If it is OK for you to pass an object instance rather than Class in your static accessor, then, there is a simple and elegant solution:

public class Test {

    static class Base {
        public static String getStaticName() { return "Base"; }
        public String myOverridable() { return Base.getStaticName(); };
    }

    static class Child extends Base {
        public static String getStaticName() { return "Child"; }
        @Override
        public String myOverridable() { return Child.getStaticName(); };
    }

    static class StaticAccessor {
        public static <T extends Base>String getName(T instance) {
            return instance.myOverridable();
    }

}


    public static void main(String[] args) {

        Base b = new Base();
        Child c = new Child();

        System.out.println(StaticAccessor.getName(b));
        System.out.println(StaticAccessor.getName(c));

    }

}

The output is:

Base
Child

3 Comments

Yep this is just using polymorphism though to get the Name.
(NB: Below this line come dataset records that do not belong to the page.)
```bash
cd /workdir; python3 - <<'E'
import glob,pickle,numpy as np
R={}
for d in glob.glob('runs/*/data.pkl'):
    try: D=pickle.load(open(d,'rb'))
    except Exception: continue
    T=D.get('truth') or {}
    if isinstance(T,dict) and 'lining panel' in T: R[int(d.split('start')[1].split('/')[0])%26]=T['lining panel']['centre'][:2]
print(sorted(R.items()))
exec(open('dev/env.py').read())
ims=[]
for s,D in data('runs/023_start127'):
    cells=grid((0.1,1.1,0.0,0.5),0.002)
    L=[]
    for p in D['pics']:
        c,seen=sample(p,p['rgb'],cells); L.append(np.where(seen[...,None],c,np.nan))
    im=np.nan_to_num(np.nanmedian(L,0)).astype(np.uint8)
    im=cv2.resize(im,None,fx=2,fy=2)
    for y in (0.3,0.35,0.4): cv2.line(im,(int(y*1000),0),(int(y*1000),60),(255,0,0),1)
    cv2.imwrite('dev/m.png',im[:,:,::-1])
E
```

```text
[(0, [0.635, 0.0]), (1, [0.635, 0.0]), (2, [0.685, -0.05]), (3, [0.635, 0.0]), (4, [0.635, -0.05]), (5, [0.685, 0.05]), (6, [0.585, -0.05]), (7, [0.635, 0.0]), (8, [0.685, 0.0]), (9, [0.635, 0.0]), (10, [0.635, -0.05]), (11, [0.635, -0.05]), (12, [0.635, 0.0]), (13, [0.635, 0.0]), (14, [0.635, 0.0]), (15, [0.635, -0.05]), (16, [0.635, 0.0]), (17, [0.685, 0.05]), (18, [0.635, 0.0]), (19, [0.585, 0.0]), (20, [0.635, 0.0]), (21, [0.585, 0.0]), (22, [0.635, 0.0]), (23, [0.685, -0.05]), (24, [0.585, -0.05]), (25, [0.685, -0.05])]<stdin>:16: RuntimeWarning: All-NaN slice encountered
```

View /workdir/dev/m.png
The original example seemed to imply it should work without any Object instances and work just against the Class. I guess in the example you could just call the getName method on the object instance itself.
@planetjones No, you cannot call getStaticName() on the instance itself, because it would only return 'Base' in both cases.
oh sorry I meant to say call the method against the Object i.e. myOverridable() could be called directly against b or c.
0

I don't believe you can do this without reflection.

It appears you should be doing is not using static methods. You are using inheritance but static methods do not follow inheritance rules.